Plot:battle happens, survivors escape with intel, their important information is intercepted by an ally, they bring information back to the base, but it's been destroyed, and they are captured by the enemy, they eventually escape but lead the enemy to the rest of their force and must stop them before their cause is oblittered.
yawn!
Story: A massive goliath space ship boards a david size ship, but two odd couple droids escape with plans to the enemies super weapon, the droids are brought to mysterious general by a naive farm boy in love with a princess, and they enlist the help of a scoundrel who they never really know can be trusted to return the intel, but find their destination planet destroyed and get sucked into a levithan capable of blowing up planets, and you get the rest.
Awesome! Star Wars!
In RPG this means description and flavor over out of game mechanics.

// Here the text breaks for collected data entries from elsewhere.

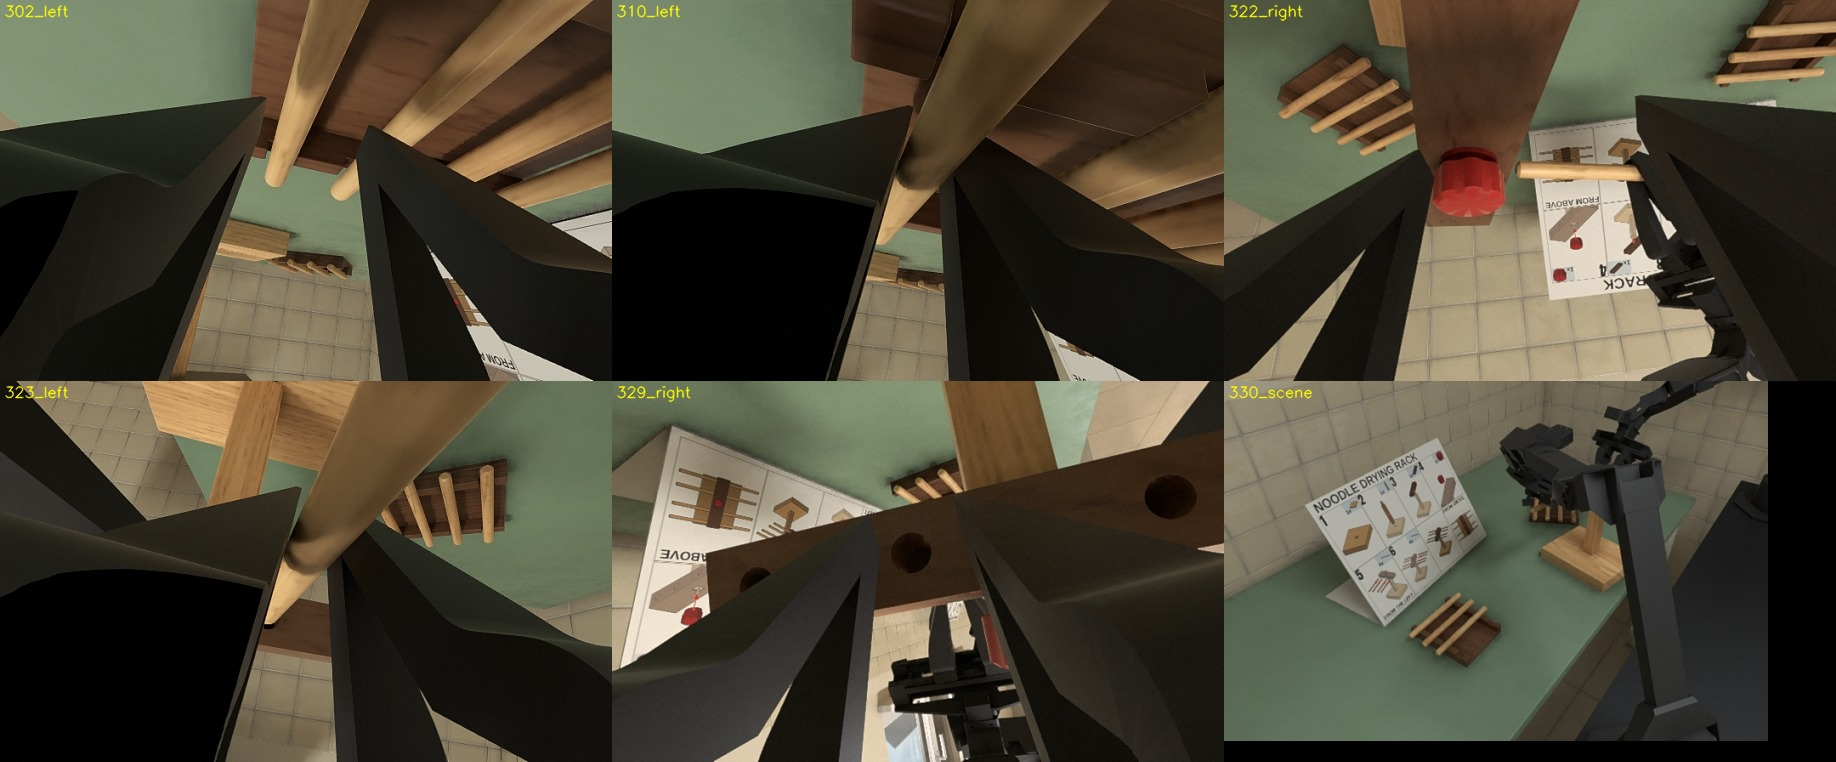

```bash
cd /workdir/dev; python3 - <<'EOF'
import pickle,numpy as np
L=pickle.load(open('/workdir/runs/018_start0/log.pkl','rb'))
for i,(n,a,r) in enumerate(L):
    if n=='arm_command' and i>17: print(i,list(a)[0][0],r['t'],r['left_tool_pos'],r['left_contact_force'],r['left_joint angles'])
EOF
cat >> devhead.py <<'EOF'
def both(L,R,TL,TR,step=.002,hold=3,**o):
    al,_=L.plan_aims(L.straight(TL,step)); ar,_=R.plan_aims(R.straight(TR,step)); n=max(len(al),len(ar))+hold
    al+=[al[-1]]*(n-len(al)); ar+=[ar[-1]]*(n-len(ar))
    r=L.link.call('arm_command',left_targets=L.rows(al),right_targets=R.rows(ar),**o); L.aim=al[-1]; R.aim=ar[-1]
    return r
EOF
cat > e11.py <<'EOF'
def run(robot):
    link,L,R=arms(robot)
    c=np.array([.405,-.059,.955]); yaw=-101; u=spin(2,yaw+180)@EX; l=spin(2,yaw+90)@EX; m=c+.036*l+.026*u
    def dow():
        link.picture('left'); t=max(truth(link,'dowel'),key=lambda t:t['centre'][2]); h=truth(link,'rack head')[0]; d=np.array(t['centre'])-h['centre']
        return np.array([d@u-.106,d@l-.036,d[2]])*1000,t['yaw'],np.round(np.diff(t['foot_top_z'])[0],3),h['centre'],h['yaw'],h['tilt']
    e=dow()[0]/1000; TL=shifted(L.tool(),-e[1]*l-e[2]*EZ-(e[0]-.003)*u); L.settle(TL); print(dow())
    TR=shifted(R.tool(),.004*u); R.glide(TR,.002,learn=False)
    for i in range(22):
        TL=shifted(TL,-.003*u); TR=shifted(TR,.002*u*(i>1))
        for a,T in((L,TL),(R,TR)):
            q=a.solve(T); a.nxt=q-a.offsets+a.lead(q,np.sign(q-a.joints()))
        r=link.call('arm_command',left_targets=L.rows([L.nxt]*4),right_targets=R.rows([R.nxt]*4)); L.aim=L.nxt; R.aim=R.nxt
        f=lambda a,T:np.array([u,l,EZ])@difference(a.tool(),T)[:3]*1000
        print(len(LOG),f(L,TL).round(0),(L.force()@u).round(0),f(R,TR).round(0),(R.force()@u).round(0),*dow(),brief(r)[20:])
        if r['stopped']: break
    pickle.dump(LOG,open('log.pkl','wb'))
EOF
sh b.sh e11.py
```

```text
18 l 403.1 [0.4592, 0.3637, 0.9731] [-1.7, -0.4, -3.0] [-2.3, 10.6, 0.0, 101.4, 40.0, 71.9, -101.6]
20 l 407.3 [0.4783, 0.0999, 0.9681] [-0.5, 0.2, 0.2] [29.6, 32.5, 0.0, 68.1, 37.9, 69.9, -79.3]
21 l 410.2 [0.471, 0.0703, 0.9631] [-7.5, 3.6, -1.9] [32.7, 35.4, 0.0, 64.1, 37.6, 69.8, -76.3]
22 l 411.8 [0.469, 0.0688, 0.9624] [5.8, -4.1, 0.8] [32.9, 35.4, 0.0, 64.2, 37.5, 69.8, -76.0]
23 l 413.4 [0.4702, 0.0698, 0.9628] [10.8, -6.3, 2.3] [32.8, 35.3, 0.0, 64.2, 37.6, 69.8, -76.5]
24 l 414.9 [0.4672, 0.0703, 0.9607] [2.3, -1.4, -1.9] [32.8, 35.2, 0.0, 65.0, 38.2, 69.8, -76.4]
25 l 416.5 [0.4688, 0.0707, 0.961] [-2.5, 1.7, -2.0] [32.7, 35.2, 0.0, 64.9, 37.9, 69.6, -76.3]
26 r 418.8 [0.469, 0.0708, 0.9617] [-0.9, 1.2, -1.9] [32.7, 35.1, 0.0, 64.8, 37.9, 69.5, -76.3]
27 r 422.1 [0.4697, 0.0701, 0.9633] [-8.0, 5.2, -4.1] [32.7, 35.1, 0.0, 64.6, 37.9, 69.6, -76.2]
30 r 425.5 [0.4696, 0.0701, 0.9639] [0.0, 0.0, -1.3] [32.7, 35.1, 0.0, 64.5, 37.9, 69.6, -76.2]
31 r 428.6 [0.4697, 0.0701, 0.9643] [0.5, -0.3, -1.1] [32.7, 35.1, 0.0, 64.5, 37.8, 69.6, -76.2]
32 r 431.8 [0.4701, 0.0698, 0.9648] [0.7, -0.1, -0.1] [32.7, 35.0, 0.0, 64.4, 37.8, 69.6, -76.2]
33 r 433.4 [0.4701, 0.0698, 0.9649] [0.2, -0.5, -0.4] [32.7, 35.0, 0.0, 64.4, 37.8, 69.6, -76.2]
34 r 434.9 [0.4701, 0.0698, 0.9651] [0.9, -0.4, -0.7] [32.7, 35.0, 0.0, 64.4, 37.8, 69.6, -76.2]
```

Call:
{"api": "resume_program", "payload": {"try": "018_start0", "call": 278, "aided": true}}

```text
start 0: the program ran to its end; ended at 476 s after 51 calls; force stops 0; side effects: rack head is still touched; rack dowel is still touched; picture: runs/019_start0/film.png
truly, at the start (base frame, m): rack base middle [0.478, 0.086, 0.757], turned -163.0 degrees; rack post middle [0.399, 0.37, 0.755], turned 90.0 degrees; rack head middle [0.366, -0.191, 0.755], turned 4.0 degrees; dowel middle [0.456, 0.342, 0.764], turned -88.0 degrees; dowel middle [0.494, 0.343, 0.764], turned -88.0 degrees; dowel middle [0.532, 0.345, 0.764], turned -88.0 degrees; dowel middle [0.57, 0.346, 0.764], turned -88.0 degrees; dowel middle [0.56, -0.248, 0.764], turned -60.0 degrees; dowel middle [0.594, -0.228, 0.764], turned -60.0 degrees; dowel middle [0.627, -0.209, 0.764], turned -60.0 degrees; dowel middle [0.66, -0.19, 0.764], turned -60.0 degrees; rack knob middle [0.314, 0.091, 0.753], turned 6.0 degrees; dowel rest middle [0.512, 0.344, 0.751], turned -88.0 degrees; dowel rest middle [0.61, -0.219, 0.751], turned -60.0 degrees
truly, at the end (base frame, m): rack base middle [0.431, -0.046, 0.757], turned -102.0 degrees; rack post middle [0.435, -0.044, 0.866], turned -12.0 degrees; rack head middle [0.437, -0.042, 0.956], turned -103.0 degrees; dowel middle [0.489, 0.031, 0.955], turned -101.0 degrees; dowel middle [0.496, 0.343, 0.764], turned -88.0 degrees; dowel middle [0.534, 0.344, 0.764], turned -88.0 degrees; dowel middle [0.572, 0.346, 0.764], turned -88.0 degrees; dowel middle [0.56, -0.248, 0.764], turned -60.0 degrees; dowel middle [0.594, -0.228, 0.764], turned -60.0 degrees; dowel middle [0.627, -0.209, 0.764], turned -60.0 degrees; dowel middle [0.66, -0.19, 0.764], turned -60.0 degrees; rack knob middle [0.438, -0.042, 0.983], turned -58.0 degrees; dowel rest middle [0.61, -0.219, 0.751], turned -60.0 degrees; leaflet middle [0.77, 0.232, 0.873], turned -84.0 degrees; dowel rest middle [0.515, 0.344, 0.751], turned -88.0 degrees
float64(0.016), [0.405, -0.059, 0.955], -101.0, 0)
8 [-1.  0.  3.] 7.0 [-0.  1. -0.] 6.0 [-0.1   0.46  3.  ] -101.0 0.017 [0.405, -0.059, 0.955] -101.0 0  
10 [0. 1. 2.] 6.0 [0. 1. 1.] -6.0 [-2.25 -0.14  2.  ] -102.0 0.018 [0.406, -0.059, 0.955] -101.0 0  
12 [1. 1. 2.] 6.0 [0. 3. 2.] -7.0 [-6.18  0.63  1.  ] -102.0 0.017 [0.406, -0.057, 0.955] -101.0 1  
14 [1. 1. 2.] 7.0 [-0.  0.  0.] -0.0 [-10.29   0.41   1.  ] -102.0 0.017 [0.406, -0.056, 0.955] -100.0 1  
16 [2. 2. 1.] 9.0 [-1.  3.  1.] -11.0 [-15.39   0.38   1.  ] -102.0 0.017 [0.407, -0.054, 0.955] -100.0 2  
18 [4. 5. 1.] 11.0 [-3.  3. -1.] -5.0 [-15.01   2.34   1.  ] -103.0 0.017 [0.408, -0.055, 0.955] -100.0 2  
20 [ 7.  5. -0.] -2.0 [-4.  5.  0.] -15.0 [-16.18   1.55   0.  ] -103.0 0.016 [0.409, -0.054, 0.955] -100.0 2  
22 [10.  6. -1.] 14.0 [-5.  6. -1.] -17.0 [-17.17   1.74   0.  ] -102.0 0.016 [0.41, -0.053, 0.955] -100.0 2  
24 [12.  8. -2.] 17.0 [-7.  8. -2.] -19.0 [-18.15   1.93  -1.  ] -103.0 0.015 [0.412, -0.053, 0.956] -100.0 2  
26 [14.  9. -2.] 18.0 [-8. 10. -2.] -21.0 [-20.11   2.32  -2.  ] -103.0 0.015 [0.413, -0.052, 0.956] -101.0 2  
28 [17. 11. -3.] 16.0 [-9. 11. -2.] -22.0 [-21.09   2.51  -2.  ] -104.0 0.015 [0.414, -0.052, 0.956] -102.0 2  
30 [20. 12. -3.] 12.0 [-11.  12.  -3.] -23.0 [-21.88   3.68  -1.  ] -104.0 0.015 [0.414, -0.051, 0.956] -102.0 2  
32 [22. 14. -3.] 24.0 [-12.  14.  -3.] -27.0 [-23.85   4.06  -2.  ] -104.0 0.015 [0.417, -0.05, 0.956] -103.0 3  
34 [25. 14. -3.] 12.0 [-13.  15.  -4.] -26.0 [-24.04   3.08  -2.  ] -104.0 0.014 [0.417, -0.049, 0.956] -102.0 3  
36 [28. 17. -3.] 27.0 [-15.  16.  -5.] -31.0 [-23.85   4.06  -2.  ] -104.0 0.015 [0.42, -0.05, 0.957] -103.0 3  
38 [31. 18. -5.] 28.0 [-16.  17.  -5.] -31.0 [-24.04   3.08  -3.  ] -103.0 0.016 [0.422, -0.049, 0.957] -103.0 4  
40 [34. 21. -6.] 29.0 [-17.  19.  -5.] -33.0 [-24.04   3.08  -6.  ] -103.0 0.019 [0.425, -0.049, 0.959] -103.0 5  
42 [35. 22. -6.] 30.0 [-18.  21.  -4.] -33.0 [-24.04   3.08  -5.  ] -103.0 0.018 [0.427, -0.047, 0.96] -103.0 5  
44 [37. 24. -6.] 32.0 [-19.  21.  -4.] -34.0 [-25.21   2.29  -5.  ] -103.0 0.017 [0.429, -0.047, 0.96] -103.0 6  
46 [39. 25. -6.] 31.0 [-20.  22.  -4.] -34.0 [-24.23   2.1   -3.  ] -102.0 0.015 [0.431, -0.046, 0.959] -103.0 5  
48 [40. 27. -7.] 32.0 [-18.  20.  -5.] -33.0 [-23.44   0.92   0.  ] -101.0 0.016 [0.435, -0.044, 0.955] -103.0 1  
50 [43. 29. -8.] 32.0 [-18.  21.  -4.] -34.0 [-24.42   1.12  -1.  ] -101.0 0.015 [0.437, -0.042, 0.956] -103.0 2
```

You never fight CR 1/2 monster, you are ambushed by mischeivious starving Goblins, who want nothing more than to feast on your party!
I'm attacking I roll a 7 and miss, let me see what other actions I can do on this list of actions. Boring! Your turns over. Instead, I'm so furious that whelp just swung at my pretty face, in a frenzy I hurl him over my head and power bomb him into the dust. That was awesome! I can't wait till your next turn!
You find a +1 holy axiomatic sword. Lame! Losing this piece of stats as soon as I find a +5 Vorpal sword.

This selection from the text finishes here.